Fantasy is also the subject of "Virtuoso Illusion: Cross-Dressing and the New Media Avant-Garde," at MIT's List Visual Arts Center. "What is emerging among today's artists is cross-dressing as part of a larger experiment in language and perception" to create "a perceptual jolt to traditional ways of viewing," writes curator Michael Rush, director of Brandeis's Rose Art Museum until last June.

The 17-artist show offers photos of men and women posing as the opposite sex and four and a half hours of videos. Much of it is the usual guys dressed up as gals, from Andy Warhol in lipstick and wig in 1981 to Kalup Linzy's over-the-top 2005 soap opera to John Kelly's deliciously loopy 1993 film "Vander Clyde Becomes Barbette," in which a guy answers an ad to fill an open spot in a nightclub act. But it's a sister act. "Would you be willing to wear a wig?" the ladies ask.
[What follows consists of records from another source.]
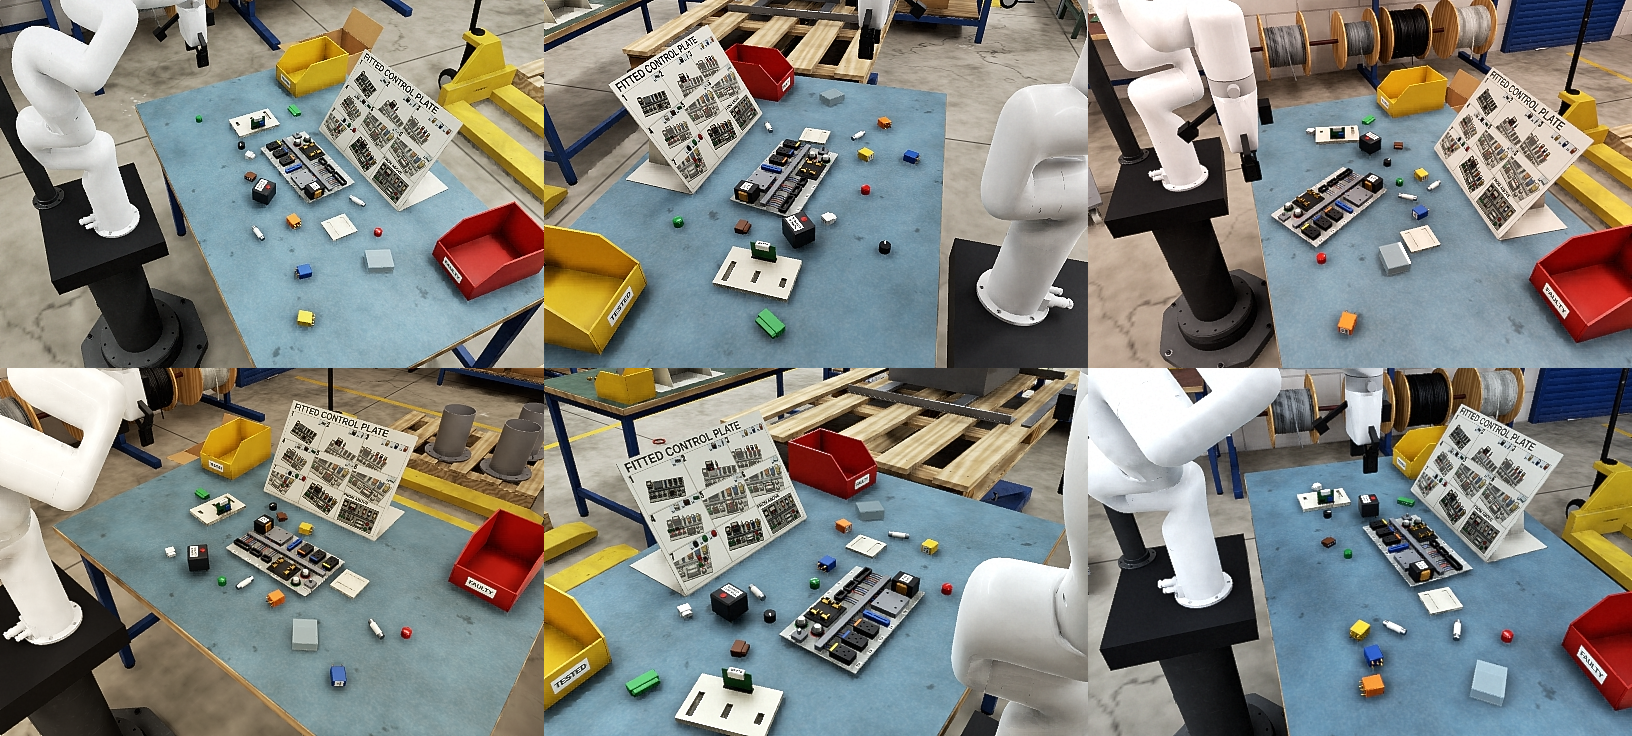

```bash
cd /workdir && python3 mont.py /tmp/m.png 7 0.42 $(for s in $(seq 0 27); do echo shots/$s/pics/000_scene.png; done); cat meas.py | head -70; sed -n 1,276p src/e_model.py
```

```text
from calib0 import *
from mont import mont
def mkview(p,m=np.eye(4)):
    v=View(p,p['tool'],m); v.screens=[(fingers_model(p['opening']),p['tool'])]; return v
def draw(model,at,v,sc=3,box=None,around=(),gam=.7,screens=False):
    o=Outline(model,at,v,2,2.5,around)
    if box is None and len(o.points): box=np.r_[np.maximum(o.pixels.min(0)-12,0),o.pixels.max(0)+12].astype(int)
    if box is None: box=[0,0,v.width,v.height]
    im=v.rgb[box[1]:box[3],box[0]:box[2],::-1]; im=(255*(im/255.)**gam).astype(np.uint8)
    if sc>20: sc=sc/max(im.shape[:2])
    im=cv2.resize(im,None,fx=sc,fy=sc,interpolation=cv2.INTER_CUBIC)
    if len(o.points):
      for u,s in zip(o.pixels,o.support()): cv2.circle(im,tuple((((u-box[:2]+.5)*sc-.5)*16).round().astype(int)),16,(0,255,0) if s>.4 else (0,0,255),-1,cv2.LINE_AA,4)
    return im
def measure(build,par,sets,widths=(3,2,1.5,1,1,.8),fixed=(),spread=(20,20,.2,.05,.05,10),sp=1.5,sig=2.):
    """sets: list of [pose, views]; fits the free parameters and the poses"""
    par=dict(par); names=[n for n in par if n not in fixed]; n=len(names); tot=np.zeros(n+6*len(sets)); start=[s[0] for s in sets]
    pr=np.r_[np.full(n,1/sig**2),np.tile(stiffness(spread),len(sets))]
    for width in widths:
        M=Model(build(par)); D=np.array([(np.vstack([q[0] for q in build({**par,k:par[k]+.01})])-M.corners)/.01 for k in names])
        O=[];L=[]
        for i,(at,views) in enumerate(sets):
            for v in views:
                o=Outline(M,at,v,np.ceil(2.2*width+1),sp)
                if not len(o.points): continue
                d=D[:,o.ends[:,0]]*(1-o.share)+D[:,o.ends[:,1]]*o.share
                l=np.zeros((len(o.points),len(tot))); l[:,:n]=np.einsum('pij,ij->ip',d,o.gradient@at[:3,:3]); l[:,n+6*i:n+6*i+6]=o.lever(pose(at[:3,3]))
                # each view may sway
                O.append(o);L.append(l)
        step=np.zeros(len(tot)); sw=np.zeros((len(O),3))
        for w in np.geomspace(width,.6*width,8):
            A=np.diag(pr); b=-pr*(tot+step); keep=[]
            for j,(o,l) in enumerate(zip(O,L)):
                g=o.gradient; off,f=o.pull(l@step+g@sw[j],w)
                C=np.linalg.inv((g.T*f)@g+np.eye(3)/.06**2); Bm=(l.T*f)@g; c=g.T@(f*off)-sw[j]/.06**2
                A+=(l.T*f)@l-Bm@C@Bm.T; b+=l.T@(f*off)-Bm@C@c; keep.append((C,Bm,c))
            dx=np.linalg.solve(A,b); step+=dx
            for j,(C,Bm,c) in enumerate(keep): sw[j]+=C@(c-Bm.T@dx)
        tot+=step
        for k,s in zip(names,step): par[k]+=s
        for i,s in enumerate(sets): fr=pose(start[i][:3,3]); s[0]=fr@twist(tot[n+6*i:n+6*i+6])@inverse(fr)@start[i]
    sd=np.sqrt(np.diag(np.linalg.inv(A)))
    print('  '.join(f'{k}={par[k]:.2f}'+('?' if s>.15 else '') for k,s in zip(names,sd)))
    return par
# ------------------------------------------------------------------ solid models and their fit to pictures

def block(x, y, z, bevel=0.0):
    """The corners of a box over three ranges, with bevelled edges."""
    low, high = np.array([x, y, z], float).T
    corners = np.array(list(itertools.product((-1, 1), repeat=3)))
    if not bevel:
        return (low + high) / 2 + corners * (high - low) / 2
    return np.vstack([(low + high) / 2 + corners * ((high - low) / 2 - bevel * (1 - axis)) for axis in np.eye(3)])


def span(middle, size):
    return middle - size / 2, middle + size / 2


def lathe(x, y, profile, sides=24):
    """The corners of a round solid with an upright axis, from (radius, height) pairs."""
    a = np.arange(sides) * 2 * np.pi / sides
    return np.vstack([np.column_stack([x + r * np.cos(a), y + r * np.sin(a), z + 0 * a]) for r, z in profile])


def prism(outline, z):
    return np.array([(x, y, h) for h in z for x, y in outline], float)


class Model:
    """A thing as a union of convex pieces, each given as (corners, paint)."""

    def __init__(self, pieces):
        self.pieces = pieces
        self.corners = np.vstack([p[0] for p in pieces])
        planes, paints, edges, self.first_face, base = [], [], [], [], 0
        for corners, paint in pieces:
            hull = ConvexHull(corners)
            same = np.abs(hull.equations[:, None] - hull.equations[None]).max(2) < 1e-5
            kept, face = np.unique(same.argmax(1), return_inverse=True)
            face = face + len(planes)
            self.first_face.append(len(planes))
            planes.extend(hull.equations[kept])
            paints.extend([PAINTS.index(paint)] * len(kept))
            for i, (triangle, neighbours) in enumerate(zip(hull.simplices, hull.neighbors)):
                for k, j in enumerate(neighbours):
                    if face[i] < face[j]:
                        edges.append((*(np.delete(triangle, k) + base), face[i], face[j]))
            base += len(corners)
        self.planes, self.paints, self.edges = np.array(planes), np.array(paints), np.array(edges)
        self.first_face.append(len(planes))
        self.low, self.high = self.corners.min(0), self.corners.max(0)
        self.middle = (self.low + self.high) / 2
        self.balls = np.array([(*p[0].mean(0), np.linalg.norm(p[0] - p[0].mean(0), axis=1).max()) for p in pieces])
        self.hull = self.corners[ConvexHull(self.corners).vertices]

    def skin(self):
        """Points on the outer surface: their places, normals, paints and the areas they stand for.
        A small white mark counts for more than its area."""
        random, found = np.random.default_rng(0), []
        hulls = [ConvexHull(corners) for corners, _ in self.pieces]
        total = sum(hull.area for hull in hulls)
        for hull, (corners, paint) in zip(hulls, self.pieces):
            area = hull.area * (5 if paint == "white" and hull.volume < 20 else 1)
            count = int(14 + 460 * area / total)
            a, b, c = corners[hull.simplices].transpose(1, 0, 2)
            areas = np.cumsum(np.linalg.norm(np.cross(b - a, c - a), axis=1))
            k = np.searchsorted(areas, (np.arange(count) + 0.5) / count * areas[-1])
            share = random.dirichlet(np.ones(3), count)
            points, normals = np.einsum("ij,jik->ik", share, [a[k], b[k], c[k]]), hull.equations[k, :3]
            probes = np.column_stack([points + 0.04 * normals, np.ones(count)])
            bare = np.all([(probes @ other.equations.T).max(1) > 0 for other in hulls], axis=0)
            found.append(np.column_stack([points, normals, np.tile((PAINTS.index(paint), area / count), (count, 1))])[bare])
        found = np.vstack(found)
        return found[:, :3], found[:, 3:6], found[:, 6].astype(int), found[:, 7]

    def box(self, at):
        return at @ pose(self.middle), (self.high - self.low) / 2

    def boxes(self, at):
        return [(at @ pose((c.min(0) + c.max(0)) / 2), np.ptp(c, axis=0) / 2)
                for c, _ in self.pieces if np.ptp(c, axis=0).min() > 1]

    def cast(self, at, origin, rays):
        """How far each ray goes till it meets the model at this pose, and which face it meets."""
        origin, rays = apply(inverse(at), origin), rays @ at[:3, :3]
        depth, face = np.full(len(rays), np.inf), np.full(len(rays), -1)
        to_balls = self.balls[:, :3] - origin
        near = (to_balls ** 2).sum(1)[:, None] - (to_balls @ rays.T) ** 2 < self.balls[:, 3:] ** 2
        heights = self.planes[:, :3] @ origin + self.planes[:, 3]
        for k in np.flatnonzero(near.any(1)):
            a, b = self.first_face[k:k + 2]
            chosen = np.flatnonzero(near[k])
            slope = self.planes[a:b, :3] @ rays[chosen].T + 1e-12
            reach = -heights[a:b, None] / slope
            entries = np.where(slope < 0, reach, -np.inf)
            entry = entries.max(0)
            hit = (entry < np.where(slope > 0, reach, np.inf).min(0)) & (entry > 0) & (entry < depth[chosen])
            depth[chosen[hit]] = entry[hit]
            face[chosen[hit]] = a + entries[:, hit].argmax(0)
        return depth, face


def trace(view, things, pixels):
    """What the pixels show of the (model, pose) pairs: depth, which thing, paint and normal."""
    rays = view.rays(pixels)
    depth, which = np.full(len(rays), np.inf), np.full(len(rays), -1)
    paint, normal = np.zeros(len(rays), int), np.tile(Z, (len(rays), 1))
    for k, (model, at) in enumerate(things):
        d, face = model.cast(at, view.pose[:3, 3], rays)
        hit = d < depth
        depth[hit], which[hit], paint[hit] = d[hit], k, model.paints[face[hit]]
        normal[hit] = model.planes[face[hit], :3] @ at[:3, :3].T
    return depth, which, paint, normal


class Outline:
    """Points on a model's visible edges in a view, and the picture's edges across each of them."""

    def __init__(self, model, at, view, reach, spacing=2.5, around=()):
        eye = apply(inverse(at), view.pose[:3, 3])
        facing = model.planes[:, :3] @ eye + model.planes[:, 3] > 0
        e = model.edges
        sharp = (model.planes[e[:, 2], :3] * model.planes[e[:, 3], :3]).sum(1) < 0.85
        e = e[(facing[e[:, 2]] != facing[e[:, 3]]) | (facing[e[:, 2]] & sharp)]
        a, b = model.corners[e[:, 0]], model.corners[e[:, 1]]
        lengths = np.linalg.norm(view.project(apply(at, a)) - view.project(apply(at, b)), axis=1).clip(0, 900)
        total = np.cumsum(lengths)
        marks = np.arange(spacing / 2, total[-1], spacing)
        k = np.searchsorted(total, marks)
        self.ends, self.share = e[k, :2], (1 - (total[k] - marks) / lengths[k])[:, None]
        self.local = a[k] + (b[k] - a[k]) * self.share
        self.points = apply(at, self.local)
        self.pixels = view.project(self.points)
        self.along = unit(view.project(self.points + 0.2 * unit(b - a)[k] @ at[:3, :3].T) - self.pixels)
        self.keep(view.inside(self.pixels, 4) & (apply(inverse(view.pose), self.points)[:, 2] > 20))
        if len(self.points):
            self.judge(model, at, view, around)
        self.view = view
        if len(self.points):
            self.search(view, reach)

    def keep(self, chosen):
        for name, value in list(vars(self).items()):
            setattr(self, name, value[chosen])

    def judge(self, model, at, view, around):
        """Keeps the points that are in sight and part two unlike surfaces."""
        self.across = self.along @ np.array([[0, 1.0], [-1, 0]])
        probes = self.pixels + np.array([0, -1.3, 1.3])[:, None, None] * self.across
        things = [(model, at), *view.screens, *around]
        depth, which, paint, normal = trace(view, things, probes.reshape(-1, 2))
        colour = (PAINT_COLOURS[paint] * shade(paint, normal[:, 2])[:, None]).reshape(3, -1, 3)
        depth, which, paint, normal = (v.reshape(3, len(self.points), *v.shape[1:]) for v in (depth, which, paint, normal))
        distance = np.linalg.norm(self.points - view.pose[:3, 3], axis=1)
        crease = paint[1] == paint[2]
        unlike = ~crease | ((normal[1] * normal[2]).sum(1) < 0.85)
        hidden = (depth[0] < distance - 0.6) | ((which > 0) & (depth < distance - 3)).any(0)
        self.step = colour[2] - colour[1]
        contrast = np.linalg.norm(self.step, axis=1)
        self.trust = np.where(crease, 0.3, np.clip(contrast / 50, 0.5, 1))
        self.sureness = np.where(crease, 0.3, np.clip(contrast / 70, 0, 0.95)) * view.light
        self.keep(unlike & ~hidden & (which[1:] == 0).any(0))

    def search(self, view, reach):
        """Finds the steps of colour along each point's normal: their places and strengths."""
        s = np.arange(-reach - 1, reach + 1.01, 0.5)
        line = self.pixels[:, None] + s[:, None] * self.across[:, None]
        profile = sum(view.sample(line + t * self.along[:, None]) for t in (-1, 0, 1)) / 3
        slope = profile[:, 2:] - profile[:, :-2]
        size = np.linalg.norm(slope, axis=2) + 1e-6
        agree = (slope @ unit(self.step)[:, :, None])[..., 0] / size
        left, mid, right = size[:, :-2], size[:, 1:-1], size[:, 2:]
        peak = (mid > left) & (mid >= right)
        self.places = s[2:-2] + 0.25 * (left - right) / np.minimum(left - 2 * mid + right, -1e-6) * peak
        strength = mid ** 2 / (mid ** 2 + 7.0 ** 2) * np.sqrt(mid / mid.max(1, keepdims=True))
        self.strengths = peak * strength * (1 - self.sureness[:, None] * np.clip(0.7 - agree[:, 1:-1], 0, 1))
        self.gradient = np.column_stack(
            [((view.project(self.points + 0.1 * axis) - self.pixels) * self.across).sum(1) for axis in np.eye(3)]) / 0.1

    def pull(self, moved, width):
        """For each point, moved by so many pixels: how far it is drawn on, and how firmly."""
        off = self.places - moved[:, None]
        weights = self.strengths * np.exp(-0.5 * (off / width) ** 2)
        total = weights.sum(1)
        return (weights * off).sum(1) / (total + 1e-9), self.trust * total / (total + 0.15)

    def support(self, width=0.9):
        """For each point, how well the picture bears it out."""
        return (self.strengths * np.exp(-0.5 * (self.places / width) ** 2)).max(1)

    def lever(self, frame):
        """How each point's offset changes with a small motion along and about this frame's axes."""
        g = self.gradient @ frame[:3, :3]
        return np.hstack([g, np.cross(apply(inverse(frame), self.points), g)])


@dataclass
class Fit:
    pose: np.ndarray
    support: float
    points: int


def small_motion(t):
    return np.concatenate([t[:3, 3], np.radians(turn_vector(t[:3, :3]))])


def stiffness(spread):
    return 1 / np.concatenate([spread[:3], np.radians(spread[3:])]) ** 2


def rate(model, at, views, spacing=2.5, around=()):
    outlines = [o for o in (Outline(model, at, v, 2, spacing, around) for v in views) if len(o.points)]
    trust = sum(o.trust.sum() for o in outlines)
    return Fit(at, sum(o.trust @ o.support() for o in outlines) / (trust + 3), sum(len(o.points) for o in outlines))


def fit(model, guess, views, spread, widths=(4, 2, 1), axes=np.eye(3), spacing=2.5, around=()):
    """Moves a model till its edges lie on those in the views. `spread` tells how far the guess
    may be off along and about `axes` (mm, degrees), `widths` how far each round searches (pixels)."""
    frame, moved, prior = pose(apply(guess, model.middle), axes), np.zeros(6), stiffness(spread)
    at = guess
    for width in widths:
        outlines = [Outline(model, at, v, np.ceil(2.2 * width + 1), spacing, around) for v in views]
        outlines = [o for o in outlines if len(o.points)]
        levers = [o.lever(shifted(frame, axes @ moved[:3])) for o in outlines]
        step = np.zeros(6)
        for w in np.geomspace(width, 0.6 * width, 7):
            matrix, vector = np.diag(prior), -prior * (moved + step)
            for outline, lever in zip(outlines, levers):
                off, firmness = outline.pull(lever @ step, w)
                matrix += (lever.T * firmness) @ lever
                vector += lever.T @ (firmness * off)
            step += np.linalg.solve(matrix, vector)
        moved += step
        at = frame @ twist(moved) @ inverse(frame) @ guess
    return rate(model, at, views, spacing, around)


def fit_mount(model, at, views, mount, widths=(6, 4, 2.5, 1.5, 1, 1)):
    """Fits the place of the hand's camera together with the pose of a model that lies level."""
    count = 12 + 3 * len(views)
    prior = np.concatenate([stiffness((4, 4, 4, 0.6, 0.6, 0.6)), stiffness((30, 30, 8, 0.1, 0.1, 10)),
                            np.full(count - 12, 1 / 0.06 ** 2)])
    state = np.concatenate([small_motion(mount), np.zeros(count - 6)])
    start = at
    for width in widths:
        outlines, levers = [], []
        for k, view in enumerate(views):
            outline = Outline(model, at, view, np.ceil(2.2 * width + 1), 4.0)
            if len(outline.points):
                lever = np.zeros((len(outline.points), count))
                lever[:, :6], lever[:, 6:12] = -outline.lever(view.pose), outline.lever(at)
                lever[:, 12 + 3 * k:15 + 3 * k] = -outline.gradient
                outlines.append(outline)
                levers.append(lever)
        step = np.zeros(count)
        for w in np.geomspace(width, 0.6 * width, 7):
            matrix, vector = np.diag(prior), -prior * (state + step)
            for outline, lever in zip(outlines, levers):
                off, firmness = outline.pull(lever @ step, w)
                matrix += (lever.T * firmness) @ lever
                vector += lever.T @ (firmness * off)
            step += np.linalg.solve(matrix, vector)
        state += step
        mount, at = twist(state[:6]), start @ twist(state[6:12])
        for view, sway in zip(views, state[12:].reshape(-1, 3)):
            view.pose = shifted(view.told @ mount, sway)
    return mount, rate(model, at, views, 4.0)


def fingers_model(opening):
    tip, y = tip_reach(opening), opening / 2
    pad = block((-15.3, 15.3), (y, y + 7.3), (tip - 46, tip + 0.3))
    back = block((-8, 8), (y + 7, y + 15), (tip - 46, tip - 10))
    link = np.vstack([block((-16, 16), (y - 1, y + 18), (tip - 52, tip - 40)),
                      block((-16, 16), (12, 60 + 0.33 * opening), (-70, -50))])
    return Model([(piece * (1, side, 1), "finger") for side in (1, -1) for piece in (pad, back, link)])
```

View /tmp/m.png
Rush's thesis begins with a 1925 optical-illusion film attributed to Marcel Duchamp's alter ego, Rrose Sélavy. The idea is that taking on this new character provided one more way for Duchamp — and his descendants — to open a trapdoor under what had seemed the sure footing of what art and artists are and what it all means.

This work coincides with a growth of theatricality in art since at least the '70s, from Cindy Sherman to Gregory Crewdson. Rush highlights the gender-bending end of the trend, such as Matthew Barney's epic filmic ode to testicles, The Cremaster Cycle — represented here by a single photo of Barney as a natty satyr drenched in Vaseline. But it all may reflect a general Hollywoodization of art and a return to narrative, with ever bigger budgets and special effects.